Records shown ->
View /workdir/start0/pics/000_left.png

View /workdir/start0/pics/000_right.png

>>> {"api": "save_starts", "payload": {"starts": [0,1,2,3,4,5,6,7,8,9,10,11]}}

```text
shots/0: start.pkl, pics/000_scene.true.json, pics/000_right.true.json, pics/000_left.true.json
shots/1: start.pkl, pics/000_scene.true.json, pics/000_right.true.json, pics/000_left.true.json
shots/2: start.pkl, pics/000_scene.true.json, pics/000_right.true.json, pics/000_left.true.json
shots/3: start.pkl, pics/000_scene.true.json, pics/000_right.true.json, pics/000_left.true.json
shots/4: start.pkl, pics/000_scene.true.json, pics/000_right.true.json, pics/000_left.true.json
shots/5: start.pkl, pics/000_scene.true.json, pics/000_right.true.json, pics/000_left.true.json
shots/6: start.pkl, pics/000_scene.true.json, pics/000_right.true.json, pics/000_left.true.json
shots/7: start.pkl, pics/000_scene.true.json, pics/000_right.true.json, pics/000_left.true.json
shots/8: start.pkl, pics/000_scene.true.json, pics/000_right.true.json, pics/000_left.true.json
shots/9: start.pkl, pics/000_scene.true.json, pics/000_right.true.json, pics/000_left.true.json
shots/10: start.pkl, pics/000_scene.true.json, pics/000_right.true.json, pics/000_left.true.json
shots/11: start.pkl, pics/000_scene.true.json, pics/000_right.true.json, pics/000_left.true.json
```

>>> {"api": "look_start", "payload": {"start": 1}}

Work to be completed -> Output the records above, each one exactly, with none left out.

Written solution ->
View /workdir/start0/pics/000_left.png

View /workdir/start0/pics/000_right.png

>>> {"api": "save_starts", "payload": {"starts": [0,1,2,3,4,5,6,7,8,9,10,11]}}

```text
shots/0: start.pkl, pics/000_scene.true.json, pics/000_right.true.json, pics/000_left.true.json
shots/1: start.pkl, pics/000_scene.true.json, pics/000_right.true.json, pics/000_left.true.json
shots/2: start.pkl, pics/000_scene.true.json, pics/000_right.true.json, pics/000_left.true.json
shots/3: start.pkl, pics/000_scene.true.json, pics/000_right.true.json, pics/000_left.true.json
shots/4: start.pkl, pics/000_scene.true.json, pics/000_right.true.json, pics/000_left.true.json
shots/5: start.pkl, pics/000_scene.true.json, pics/000_right.true.json, pics/000_left.true.json
shots/6: start.pkl, pics/000_scene.true.json, pics/000_right.true.json, pics/000_left.true.json
shots/7: start.pkl, pics/000_scene.true.json, pics/000_right.true.json, pics/000_left.true.json
shots/8: start.pkl, pics/000_scene.true.json, pics/000_right.true.json, pics/000_left.true.json
shots/9: start.pkl, pics/000_scene.true.json, pics/000_right.true.json, pics/000_left.true.json
shots/10: start.pkl, pics/000_scene.true.json, pics/000_right.true.json, pics/000_left.true.json
shots/11: start.pkl, pics/000_scene.true.json, pics/000_right.true.json, pics/000_left.true.json
```

>>> {"api": "look_start", "payload": {"start": 1}}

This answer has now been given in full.